Il termine coscienza, nel corso della storia recente dell’umanità, ha espresso una moltitudine di significati, in merito alle interpretazioni teologiche, filosofiche e psicologiche. Allo stesso tempo, l’inconscio, a causa del pensiero di Freud, è stato considerato un archivio di contenuti in precedenza consapevoli, un luogo in cui sono spediti e tenuti segreti i pensieri ed i ricordi ansiogeni. Per tali motivi, per non cadere in facili speculazioni, è sempre più frequente nelle neuroscienze, il tentativo di utilizzare i termini di consapevolezza e di inconsapevolezza. Non vi è dubbio che l’uomo possegga, non solo la consapevolezza del sè e del non sè , ma anche la consapevolezza di avere tale conoscenza, in forma soggettiva, ovvero privata (metacognizione).
Altra difficoltà è rappresentata dal fatto che, sovente rendiamo pubblica tale conoscenza, in quanto possiamo parlarne. Da sempre, la presenza di un resoconto verbale rappresenta la migliore prova del fatto che, quella persona è consapevole di “qualcosa”. Per tale motivo, ci siamo spinti a dire che l’esperienza conscia è intrecciata con la capacità di riferire l’esperienza, ovvero dipende da essa (il filosofo Dennet). E’ esperienza comune che, nella nostra vita quotidiana, usiamo il linguaggio per etichettare e descrivere le “nostre” percezioni, i ricordi, i pensieri, i desideri, i sentimenti e, soprattutto, le credenze. Proprio per una nostra credenza, presumibilmente, quando incontriamo un soggetto con autismo non verbalizzato, ci poniamo la questione: capisce o no?.

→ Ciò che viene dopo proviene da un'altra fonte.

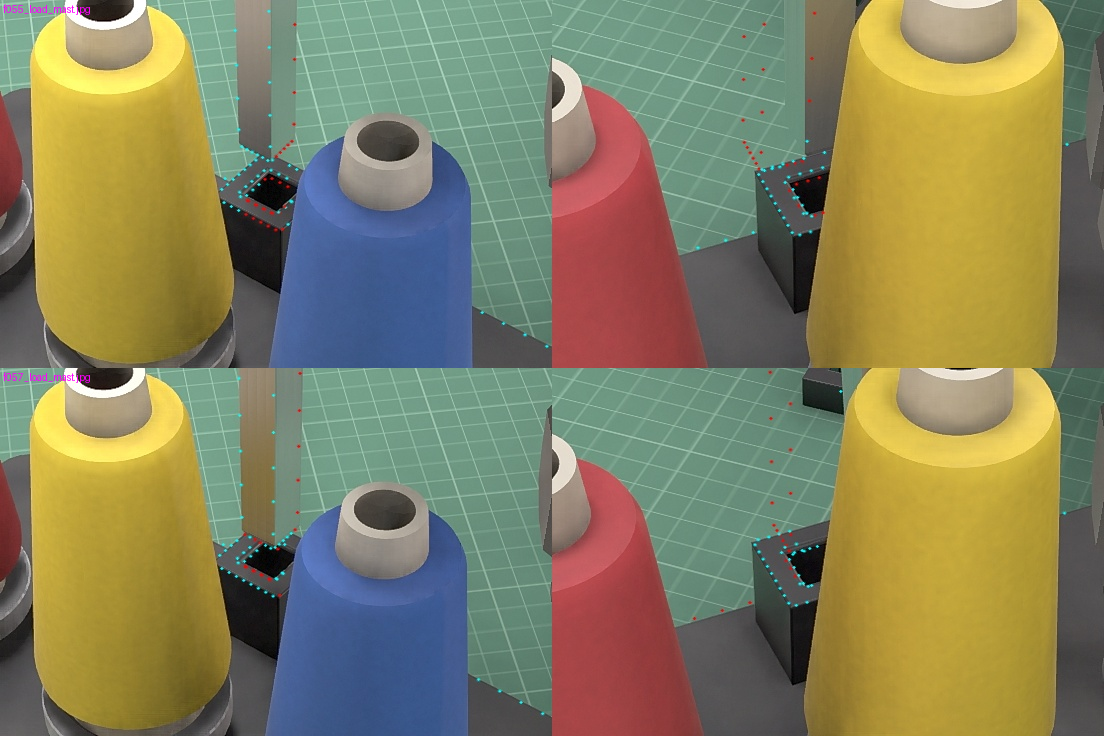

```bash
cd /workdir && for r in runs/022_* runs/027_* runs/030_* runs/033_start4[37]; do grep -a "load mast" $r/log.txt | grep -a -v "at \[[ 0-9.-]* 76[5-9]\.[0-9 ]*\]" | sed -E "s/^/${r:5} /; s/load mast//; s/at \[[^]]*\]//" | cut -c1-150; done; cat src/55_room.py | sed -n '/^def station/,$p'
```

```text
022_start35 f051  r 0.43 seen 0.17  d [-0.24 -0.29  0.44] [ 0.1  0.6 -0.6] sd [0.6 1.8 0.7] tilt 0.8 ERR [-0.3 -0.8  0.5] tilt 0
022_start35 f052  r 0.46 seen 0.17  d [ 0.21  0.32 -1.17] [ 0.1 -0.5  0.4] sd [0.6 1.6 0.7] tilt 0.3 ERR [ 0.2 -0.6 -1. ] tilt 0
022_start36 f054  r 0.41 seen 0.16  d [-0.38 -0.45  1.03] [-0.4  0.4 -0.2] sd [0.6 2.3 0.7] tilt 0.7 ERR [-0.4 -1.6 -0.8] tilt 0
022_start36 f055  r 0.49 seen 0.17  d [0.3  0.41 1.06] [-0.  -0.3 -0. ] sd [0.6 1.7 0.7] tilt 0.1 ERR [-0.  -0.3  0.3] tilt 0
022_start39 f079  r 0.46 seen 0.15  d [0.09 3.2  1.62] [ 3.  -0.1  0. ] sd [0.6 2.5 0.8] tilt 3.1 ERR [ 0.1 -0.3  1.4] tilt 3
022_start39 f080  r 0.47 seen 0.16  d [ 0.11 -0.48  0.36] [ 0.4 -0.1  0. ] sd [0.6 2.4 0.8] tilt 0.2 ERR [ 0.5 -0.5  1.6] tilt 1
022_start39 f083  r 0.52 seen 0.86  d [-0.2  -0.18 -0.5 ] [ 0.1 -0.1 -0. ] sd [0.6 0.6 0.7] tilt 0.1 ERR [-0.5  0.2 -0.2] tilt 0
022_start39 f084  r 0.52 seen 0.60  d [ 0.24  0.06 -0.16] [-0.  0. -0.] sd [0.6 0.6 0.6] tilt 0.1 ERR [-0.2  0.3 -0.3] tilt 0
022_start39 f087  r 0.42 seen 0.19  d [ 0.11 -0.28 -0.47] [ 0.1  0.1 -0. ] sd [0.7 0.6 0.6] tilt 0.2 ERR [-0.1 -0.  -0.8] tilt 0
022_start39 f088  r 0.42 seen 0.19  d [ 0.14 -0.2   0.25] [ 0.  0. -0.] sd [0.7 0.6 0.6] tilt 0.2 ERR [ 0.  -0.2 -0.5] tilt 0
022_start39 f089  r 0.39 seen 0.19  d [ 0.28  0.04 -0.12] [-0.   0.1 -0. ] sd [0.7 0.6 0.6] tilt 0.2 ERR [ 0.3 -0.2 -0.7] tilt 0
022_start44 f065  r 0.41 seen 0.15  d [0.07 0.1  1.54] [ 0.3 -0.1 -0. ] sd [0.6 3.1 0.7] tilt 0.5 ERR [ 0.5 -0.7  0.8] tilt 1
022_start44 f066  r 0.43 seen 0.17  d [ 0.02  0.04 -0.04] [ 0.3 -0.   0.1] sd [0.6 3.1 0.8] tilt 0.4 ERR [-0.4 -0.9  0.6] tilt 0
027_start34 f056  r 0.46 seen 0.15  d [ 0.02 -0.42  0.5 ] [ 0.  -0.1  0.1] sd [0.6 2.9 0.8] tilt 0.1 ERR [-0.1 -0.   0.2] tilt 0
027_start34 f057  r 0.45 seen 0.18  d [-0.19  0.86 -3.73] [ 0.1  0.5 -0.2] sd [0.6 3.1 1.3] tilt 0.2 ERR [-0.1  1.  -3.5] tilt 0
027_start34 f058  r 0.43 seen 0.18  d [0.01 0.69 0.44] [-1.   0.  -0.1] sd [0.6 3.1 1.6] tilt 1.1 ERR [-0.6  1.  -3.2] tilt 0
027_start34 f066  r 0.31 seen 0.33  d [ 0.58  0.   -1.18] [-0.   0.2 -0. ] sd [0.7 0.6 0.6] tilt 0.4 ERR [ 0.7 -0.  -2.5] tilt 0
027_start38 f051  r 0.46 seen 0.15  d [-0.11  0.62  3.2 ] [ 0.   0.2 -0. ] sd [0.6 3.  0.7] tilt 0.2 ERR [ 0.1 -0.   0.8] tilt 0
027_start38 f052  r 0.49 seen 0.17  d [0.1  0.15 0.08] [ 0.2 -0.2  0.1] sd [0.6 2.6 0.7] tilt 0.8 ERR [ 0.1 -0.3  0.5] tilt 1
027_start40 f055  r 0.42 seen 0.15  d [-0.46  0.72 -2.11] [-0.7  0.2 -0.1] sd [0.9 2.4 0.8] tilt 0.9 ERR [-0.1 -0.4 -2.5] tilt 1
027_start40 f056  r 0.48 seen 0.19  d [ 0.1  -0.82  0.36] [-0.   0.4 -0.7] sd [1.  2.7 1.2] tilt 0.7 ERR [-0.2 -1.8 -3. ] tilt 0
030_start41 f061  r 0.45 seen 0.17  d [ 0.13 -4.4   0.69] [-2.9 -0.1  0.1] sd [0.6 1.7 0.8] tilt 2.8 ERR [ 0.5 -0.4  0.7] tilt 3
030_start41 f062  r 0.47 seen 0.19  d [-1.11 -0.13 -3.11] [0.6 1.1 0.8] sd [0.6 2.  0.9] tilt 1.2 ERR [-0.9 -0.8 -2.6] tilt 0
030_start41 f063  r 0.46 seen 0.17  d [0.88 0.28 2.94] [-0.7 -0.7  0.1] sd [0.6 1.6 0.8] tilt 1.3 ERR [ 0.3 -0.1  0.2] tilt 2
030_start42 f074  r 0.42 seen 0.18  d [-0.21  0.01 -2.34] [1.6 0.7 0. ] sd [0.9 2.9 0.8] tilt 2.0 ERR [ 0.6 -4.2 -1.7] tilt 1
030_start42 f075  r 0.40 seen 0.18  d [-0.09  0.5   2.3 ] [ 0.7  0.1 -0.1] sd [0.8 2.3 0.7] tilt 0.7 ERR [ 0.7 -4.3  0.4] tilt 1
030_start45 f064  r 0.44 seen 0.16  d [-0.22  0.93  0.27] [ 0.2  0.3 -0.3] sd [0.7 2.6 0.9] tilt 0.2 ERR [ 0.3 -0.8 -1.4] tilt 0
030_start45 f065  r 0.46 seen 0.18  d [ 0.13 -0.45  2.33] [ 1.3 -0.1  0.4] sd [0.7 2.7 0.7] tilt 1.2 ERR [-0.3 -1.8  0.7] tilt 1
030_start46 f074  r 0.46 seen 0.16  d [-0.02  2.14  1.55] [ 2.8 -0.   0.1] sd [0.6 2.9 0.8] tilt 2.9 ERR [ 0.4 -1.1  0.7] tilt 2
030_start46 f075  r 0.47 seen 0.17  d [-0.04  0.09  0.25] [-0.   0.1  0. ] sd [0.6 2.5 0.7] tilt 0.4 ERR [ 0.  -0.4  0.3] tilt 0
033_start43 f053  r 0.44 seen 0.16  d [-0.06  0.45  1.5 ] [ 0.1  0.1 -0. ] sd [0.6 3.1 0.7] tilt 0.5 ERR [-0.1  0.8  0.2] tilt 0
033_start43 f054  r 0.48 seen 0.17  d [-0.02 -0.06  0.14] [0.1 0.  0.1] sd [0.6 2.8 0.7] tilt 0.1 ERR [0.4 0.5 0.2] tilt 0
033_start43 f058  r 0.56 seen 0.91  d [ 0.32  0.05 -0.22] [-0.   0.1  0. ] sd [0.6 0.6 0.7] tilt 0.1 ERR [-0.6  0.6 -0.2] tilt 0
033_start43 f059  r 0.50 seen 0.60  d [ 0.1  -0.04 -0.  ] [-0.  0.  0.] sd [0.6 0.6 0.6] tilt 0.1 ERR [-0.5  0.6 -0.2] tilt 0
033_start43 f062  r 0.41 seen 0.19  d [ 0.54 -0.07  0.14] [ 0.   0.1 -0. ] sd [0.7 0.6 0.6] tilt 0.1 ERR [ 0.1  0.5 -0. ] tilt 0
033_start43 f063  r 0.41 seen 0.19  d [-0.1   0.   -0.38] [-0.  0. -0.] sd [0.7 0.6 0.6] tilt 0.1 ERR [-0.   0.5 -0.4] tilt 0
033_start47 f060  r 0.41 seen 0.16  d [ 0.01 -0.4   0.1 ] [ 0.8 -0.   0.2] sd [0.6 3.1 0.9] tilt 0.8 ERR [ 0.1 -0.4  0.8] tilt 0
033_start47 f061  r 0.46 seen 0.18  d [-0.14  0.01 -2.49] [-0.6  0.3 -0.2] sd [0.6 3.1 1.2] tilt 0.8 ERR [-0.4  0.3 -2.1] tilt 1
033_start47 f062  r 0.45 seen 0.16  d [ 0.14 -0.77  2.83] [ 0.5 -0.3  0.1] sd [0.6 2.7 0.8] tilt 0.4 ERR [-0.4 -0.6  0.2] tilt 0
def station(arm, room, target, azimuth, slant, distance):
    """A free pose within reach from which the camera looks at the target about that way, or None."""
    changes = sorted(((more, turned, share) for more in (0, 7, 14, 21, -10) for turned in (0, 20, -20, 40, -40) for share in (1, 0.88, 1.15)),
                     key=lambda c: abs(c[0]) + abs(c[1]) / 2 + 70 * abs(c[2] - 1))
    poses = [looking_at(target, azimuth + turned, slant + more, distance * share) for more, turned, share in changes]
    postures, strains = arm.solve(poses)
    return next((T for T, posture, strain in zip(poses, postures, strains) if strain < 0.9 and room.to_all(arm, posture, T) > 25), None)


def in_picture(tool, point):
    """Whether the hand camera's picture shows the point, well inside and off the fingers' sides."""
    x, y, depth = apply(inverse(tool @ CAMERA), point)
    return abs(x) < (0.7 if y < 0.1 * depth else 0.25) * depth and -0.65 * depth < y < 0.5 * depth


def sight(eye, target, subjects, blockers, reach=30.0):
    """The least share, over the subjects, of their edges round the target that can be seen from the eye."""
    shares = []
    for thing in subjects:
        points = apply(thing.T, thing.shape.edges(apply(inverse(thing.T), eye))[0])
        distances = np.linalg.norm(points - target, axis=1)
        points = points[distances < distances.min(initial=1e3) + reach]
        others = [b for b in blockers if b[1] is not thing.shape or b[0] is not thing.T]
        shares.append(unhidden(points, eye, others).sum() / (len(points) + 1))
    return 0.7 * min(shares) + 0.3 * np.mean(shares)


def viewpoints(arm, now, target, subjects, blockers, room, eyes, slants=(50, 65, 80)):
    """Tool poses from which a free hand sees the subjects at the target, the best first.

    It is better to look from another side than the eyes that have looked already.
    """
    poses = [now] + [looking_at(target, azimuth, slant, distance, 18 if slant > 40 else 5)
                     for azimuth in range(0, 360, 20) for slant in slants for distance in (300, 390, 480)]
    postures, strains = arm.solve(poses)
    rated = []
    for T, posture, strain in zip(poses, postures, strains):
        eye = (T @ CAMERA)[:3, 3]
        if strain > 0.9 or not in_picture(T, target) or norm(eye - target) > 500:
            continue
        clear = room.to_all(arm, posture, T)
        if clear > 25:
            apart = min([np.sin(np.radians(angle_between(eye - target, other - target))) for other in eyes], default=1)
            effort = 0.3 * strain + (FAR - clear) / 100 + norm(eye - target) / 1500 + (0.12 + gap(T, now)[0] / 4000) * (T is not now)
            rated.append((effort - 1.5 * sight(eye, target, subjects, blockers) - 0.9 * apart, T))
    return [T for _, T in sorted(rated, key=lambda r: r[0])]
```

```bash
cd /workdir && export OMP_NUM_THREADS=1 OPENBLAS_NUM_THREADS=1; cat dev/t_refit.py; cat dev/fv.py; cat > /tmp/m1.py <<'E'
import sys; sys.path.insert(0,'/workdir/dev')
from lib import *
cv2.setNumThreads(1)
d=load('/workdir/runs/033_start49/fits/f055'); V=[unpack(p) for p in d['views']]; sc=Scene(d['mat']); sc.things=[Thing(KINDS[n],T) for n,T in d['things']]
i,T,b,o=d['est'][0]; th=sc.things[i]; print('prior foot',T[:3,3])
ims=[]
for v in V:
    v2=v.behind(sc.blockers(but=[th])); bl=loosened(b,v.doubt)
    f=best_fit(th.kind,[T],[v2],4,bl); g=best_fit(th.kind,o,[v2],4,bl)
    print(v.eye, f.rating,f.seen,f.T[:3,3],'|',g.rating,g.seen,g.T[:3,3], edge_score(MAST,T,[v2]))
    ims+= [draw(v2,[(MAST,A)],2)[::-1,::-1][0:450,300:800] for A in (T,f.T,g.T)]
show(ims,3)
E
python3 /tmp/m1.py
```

Quando, ad un altro filosofo (Nagel), fu posta la domanda:”cosa si prova ad essere un pipistrello?”, la sua risposta fu, che era cosa da pipistrello, ossia qualcosa che un essere umano non potrebbe mai veramente comprendere perchè le nostre ESPERIENZE sono diverse. Ma un medico non è un filosofo, lui non “gioca” con il pensiero, “gioca” con il bisogno d’aiuto dei suoi pazienti. Può decidere di farsi carico del problema senza fare un ulteriore sforzo per migliorare la sua “consapevolezza”?
Le neuroscienze stanno affrontando la questione da un’altra prospettiva. Stanno cercando di stabilire quali eventi cerebrali sono necessari per avere consapevolezza, e quali eventi cerebrali possono essere riferiti verbalmente e quali no. Se, grazie ai progressi delle neuroscienze (Kandel) , abbiamo compreso che, quando usiamo il termine mentale ci riferiamo al nome che diamo a stati cerebrali (neurostati) che hanno proprietà fenomeniche (psicostati), possiamo provare a decifrare, da indagini di semeiotica medica, i neurostati?. Quali modelli teorici possono aiutarci ad uscire da quegli schemi che ci fanno considerare “ritardati” coloro che non verbalizzano?.